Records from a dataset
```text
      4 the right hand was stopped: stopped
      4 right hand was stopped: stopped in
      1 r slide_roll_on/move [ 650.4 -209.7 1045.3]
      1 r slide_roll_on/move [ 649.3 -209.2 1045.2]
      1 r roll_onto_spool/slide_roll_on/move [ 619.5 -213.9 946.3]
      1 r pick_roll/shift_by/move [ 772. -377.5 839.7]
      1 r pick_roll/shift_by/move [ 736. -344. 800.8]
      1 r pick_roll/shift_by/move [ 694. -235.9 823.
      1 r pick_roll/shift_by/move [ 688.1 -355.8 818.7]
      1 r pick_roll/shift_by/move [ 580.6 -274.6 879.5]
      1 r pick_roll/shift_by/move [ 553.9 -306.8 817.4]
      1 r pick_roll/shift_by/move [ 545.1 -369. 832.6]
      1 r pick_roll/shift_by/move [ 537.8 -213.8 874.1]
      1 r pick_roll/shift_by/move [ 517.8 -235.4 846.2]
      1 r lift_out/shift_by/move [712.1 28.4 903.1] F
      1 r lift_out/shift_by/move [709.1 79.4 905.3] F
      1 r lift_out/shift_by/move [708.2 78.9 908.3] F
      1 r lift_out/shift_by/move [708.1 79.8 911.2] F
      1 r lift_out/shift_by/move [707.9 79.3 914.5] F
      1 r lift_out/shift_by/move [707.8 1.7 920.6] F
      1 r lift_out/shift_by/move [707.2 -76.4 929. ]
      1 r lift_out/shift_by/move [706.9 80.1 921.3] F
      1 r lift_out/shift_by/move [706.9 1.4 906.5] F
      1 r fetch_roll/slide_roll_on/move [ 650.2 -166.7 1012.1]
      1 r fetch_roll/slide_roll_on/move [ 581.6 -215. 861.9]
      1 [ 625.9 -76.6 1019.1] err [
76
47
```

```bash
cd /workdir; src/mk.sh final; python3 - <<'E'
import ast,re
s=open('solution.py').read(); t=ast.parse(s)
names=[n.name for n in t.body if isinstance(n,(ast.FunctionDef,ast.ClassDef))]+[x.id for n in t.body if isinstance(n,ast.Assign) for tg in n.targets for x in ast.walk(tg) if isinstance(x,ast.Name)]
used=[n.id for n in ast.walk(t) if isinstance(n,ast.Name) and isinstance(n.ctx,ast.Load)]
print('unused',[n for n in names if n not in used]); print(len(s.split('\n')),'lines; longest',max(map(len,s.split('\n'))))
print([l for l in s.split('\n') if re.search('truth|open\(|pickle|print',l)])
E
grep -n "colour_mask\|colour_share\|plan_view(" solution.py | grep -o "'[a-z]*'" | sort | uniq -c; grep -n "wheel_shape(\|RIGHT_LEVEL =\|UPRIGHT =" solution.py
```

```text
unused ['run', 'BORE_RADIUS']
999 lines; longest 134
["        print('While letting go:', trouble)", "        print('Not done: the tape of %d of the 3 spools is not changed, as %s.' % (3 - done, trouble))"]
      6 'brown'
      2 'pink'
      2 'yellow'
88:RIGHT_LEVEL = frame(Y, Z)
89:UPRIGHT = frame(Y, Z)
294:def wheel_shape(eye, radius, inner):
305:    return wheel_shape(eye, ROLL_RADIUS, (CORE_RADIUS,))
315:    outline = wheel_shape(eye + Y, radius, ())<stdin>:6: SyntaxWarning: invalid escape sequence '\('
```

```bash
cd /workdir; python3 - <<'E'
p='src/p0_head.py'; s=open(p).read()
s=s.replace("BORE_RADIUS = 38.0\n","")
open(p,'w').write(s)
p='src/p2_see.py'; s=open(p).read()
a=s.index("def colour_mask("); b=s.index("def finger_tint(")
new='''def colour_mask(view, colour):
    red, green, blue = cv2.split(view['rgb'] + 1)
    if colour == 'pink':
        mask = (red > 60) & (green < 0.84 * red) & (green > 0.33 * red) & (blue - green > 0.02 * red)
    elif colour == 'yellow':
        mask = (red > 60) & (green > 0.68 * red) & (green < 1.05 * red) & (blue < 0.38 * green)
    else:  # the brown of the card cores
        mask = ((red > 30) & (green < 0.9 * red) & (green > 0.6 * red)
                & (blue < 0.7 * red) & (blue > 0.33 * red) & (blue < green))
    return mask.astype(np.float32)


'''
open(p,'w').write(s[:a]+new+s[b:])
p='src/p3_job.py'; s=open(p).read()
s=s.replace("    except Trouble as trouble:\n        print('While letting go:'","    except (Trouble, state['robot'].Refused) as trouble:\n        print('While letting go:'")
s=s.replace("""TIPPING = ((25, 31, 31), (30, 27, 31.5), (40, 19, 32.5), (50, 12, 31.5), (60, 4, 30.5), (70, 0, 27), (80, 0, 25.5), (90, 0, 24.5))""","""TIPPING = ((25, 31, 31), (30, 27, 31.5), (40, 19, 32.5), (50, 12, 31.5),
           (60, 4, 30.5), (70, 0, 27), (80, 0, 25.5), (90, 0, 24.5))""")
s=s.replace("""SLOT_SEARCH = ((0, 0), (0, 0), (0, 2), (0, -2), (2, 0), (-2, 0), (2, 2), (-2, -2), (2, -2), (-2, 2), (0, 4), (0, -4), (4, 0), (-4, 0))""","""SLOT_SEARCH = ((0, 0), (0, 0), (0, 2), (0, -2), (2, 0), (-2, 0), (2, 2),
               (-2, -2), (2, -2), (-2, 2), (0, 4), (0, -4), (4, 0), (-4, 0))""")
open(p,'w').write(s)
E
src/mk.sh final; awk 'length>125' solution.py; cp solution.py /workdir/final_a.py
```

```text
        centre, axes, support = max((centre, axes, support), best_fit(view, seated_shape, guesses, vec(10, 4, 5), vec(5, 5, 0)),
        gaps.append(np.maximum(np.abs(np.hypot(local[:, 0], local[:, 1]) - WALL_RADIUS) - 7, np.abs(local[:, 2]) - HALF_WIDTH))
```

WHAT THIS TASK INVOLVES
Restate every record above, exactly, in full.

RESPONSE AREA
```text
      4 the right hand was stopped: stopped
      4 right hand was stopped: stopped in
      1 r slide_roll_on/move [ 650.4 -209.7 1045.3]
      1 r slide_roll_on/move [ 649.3 -209.2 1045.2]
      1 r roll_onto_spool/slide_roll_on/move [ 619.5 -213.9 946.3]
      1 r pick_roll/shift_by/move [ 772. -377.5 839.7]
      1 r pick_roll/shift_by/move [ 736. -344. 800.8]
      1 r pick_roll/shift_by/move [ 694. -235.9 823.
      1 r pick_roll/shift_by/move [ 688.1 -355.8 818.7]
      1 r pick_roll/shift_by/move [ 580.6 -274.6 879.5]
      1 r pick_roll/shift_by/move [ 553.9 -306.8 817.4]
      1 r pick_roll/shift_by/move [ 545.1 -369. 832.6]
      1 r pick_roll/shift_by/move [ 537.8 -213.8 874.1]
      1 r pick_roll/shift_by/move [ 517.8 -235.4 846.2]
      1 r lift_out/shift_by/move [712.1 28.4 903.1] F
      1 r lift_out/shift_by/move [709.1 79.4 905.3] F
      1 r lift_out/shift_by/move [708.2 78.9 908.3] F
      1 r lift_out/shift_by/move [708.1 79.8 911.2] F
      1 r lift_out/shift_by/move [707.9 79.3 914.5] F
      1 r lift_out/shift_by/move [707.8 1.7 920.6] F
      1 r lift_out/shift_by/move [707.2 -76.4 929. ]
      1 r lift_out/shift_by/move [706.9 80.1 921.3] F
      1 r lift_out/shift_by/move [706.9 1.4 906.5] F
      1 r fetch_roll/slide_roll_on/move [ 650.2 -166.7 1012.1]
      1 r fetch_roll/slide_roll_on/move [ 581.6 -215. 861.9]
      1 [ 625.9 -76.6 1019.1] err [
76
47
```

```bash
cd /workdir; src/mk.sh final; python3 - <<'E'
import ast,re
s=open('solution.py').read(); t=ast.parse(s)
names=[n.name for n in t.body if isinstance(n,(ast.FunctionDef,ast.ClassDef))]+[x.id for n in t.body if isinstance(n,ast.Assign) for tg in n.targets for x in ast.walk(tg) if isinstance(x,ast.Name)]
used=[n.id for n in ast.walk(t) if isinstance(n,ast.Name) and isinstance(n.ctx,ast.Load)]
print('unused',[n for n in names if n not in used]); print(len(s.split('\n')),'lines; longest',max(map(len,s.split('\n'))))
print([l for l in s.split('\n') if re.search('truth|open\(|pickle|print',l)])
E
grep -n "colour_mask\|colour_share\|plan_view(" solution.py | grep -o "'[a-z]*'" | sort | uniq -c; grep -n "wheel_shape(\|RIGHT_LEVEL =\|UPRIGHT =" solution.py
```

```text
unused ['run', 'BORE_RADIUS']
999 lines; longest 134
["        print('While letting go:', trouble)", "        print('Not done: the tape of %d of the 3 spools is not changed, as %s.' % (3 - done, trouble))"]
      6 'brown'
      2 'pink'
      2 'yellow'
88:RIGHT_LEVEL = frame(Y, Z)
89:UPRIGHT = frame(Y, Z)
294:def wheel_shape(eye, radius, inner):
305:    return wheel_shape(eye, ROLL_RADIUS, (CORE_RADIUS,))
315:    outline = wheel_shape(eye + Y, radius, ())<stdin>:6: SyntaxWarning: invalid escape sequence '\('
```

```bash
cd /workdir; python3 - <<'E'
p='src/p0_head.py'; s=open(p).read()
s=s.replace("BORE_RADIUS = 38.0\n","")
open(p,'w').write(s)
p='src/p2_see.py'; s=open(p).read()
a=s.index("def colour_mask("); b=s.index("def finger_tint(")
new='''def colour_mask(view, colour):
    red, green, blue = cv2.split(view['rgb'] + 1)
    if colour == 'pink':
        mask = (red > 60) & (green < 0.84 * red) & (green > 0.33 * red) & (blue - green > 0.02 * red)
    elif colour == 'yellow':
        mask = (red > 60) & (green > 0.68 * red) & (green < 1.05 * red) & (blue < 0.38 * green)
    else:  # the brown of the card cores
        mask = ((red > 30) & (green < 0.9 * red) & (green > 0.6 * red)
                & (blue < 0.7 * red) & (blue > 0.33 * red) & (blue < green))
    return mask.astype(np.float32)


'''
open(p,'w').write(s[:a]+new+s[b:])
p='src/p3_job.py'; s=open(p).read()
s=s.replace("    except Trouble as trouble:\n        print('While letting go:'","    except (Trouble, state['robot'].Refused) as trouble:\n        print('While letting go:'")
s=s.replace("""TIPPING = ((25, 31, 31), (30, 27, 31.5), (40, 19, 32.5), (50, 12, 31.5), (60, 4, 30.5), (70, 0, 27), (80, 0, 25.5), (90, 0, 24.5))""","""TIPPING = ((25, 31, 31), (30, 27, 31.5), (40, 19, 32.5), (50, 12, 31.5),
           (60, 4, 30.5), (70, 0, 27), (80, 0, 25.5), (90, 0, 24.5))""")
s=s.replace("""SLOT_SEARCH = ((0, 0), (0, 0), (0, 2), (0, -2), (2, 0), (-2, 0), (2, 2), (-2, -2), (2, -2), (-2, 2), (0, 4), (0, -4), (4, 0), (-4, 0))""","""SLOT_SEARCH = ((0, 0), (0, 0), (0, 2), (0, -2), (2, 0), (-2, 0), (2, 2),
               (-2, -2), (2, -2), (-2, 2), (0, 4), (0, -4), (4, 0), (-4, 0))""")
open(p,'w').write(s)
E
src/mk.sh final; awk 'length>125' solution.py; cp solution.py /workdir/final_a.py
```

```text
        centre, axes, support = max((centre, axes, support), best_fit(view, seated_shape, guesses, vec(10, 4, 5), vec(5, 5, 0)),
        gaps.append(np.maximum(np.abs(np.hypot(local[:, 0], local[:, 1]) - WALL_RADIUS) - 7, np.abs(local[:, 2]) - HALF_WIDTH))
```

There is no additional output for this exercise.